2010-01-05 | 映画・ロケ地訪問
ロジェ・カイヨワは、著書「蛸 ~想像の世界を支配する論理をさぐる~」で、かなりの分量を割いて日本におけるタコのイメージについて書いている。彼の好奇心は各方面に向かい、中には日本人であっても知り得ないような指摘も多く舌を巻く。

カイヨワに親しみをおぼえたのは、彼が児童向けに出版された「怪獣事典」を手に入れて、そこに載せられたタコの怪獣の詳細にまで言及して「日本における蛸の神話の、最新の発展の一段階をしるしづけるもの」として紹介していることである。さらに、この言及に詳細なる注釈をつけている訳者、塚崎幹夫氏にも好感を感じる。

塚崎氏によるとこの「怪獣事典」は勁文社(後にケイブン社と改名)の「原色怪獣怪人大百科」といって、調べると、美品はオークションでも高値のつく希少価値ある本らしい。本といっても、ページが綴じられたものではなく、怪獣怪人一体を一枚に特集したシートを折り畳んでたくさん箱に入れたものである。

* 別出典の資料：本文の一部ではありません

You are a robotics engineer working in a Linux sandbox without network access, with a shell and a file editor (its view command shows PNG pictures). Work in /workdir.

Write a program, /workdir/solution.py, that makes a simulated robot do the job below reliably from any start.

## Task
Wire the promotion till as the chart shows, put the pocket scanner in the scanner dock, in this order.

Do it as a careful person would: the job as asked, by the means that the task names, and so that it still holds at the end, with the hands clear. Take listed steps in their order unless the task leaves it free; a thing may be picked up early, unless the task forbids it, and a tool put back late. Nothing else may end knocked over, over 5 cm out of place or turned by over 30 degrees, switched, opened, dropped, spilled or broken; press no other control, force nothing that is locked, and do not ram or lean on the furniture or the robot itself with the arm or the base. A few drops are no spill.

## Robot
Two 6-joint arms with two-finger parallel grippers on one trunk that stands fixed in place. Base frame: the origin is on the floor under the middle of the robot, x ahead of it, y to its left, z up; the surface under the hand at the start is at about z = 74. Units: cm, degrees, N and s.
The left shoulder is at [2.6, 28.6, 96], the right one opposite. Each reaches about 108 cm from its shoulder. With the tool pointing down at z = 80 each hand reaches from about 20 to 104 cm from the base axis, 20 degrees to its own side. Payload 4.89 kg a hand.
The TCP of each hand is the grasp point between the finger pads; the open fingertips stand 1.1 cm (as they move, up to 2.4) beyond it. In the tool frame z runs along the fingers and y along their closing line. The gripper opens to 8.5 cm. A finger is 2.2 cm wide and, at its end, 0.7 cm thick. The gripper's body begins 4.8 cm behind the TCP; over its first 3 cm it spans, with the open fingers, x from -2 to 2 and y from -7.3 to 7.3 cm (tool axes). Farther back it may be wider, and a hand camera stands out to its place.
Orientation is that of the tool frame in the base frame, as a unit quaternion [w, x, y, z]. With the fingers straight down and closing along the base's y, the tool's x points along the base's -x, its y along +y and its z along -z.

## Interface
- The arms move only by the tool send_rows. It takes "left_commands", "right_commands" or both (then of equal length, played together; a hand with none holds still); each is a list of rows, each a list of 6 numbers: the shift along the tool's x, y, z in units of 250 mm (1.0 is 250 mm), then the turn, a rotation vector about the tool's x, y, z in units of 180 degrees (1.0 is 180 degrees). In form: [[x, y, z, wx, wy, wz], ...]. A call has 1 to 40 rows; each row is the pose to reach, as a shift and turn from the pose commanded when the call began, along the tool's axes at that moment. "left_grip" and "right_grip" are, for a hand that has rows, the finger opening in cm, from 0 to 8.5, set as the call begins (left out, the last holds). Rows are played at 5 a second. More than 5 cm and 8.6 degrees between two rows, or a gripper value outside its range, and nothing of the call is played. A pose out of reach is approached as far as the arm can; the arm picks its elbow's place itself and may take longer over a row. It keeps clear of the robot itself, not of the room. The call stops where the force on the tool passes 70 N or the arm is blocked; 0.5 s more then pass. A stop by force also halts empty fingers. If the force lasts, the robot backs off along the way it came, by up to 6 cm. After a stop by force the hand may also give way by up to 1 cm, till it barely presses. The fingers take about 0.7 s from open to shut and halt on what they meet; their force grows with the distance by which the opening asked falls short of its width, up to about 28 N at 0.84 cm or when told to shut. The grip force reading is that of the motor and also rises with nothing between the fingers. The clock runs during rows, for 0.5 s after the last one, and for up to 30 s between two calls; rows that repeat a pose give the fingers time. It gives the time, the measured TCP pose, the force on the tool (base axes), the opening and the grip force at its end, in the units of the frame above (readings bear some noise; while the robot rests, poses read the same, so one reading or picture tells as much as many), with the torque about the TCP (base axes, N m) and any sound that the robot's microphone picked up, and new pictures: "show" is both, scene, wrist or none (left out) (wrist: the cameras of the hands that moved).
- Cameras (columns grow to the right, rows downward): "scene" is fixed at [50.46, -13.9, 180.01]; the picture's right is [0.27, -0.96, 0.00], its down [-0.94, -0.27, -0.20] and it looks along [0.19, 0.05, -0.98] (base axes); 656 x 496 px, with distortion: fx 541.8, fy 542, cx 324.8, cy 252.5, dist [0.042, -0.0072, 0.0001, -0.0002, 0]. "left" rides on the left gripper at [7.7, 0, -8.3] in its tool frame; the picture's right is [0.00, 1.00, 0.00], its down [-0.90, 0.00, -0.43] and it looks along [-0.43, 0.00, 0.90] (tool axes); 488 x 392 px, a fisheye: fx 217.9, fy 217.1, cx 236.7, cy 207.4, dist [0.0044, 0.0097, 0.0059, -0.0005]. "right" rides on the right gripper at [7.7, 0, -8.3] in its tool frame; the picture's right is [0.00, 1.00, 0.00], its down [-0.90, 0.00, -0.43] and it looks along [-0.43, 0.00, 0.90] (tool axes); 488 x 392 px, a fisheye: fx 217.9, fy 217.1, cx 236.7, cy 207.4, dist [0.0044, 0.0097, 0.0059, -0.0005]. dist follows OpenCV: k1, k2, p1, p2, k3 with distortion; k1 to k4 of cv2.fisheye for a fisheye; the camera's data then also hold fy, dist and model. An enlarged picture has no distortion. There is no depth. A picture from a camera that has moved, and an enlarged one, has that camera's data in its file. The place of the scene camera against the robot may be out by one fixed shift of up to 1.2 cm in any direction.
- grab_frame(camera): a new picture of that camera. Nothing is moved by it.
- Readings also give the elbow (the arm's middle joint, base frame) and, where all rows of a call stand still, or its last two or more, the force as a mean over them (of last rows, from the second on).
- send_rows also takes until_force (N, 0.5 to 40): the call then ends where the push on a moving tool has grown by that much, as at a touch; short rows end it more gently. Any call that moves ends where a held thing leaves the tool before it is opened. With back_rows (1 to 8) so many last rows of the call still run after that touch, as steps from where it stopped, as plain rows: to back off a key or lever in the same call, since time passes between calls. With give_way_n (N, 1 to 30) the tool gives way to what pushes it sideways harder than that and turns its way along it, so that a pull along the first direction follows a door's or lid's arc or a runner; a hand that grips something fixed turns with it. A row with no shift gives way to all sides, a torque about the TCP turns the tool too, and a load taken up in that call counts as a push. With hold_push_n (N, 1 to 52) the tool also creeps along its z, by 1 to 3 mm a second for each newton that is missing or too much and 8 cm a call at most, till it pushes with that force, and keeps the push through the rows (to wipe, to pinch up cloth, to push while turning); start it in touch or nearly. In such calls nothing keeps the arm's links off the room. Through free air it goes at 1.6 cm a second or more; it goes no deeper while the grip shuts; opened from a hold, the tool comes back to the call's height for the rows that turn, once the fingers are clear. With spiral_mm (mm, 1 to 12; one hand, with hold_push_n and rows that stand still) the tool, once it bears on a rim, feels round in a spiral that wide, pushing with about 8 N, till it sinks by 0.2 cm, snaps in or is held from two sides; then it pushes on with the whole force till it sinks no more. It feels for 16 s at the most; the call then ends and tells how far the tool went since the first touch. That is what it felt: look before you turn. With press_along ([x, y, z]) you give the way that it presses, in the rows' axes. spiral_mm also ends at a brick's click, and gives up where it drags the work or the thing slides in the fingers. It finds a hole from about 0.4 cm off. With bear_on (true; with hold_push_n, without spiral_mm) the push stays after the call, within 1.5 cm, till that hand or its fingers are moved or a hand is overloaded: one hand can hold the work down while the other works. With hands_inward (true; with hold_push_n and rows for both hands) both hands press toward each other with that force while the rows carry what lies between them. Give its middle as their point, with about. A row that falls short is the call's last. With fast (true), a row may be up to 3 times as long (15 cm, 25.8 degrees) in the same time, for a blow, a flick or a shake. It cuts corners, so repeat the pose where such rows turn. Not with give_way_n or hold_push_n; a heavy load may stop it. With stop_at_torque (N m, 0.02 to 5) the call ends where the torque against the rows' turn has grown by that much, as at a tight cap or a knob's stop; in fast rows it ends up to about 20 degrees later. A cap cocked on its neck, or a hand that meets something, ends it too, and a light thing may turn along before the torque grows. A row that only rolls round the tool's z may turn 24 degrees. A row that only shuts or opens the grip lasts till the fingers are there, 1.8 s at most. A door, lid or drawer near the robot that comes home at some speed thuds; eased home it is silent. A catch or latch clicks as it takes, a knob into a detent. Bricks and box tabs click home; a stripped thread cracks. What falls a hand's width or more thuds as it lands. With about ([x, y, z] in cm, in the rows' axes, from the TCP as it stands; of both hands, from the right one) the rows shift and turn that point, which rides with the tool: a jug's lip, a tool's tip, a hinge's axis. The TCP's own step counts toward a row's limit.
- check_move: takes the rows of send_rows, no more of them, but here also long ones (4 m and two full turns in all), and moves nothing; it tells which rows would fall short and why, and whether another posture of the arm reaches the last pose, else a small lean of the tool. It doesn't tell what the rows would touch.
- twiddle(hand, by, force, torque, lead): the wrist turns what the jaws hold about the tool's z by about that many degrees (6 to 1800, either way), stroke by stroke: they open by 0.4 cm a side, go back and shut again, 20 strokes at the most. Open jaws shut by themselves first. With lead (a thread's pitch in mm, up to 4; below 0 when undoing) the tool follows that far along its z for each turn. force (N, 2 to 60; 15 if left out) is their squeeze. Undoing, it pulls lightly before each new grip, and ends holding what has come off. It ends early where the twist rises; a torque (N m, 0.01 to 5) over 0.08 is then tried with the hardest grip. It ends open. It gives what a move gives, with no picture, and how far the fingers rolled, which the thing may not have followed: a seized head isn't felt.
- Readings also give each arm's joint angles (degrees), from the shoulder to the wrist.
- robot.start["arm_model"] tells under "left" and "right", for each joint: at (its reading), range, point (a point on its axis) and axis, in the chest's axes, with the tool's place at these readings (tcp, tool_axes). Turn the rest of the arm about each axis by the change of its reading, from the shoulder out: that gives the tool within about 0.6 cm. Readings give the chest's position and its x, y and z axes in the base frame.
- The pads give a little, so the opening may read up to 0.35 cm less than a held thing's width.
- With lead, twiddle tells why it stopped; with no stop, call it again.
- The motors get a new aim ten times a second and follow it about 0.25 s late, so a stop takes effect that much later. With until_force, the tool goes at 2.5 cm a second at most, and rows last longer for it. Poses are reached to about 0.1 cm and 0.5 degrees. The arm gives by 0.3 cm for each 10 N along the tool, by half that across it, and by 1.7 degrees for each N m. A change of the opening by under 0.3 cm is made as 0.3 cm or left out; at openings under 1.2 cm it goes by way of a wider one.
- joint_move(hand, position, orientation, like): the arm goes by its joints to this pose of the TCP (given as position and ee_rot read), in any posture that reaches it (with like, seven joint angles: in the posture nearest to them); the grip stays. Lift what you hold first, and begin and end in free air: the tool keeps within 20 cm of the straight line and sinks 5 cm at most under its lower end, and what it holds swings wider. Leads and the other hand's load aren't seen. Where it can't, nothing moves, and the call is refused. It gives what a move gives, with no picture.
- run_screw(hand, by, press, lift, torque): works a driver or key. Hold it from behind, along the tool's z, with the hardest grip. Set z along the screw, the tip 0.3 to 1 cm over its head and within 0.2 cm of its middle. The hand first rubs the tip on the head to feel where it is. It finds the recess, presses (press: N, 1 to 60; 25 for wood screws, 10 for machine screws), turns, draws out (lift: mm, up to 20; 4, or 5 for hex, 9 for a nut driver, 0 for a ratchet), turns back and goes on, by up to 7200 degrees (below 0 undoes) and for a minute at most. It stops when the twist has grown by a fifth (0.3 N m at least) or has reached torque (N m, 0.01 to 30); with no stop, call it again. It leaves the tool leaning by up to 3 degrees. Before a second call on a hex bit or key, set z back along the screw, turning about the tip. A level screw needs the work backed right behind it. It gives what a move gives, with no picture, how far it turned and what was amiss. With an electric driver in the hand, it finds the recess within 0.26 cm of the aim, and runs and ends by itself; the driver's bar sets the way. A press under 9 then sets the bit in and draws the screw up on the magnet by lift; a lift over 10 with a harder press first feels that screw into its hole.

カイヨワは「原色怪獣怪人大百科」から次のように四種のタコの怪獣を紹介している。
①「大ダコ」: 単に「大ダコ」とのみ名づけられている。全長100m、重さ5000tで、太平洋の海底に住んでいる。その体はこの上なくぬめぬめしている。70mもある八本の腕を使って、マッコウクジラをしめ殺したり、船を沈没させたりする。陸上にあがって活動することもできる。しかしこの怪物を描いた挿絵のほうは、本物の蛸の写真といっこうに変わらないように見える。(塚崎氏注では、昭和37年8月上映「キングコング対ゴジラ」ほか[東宝])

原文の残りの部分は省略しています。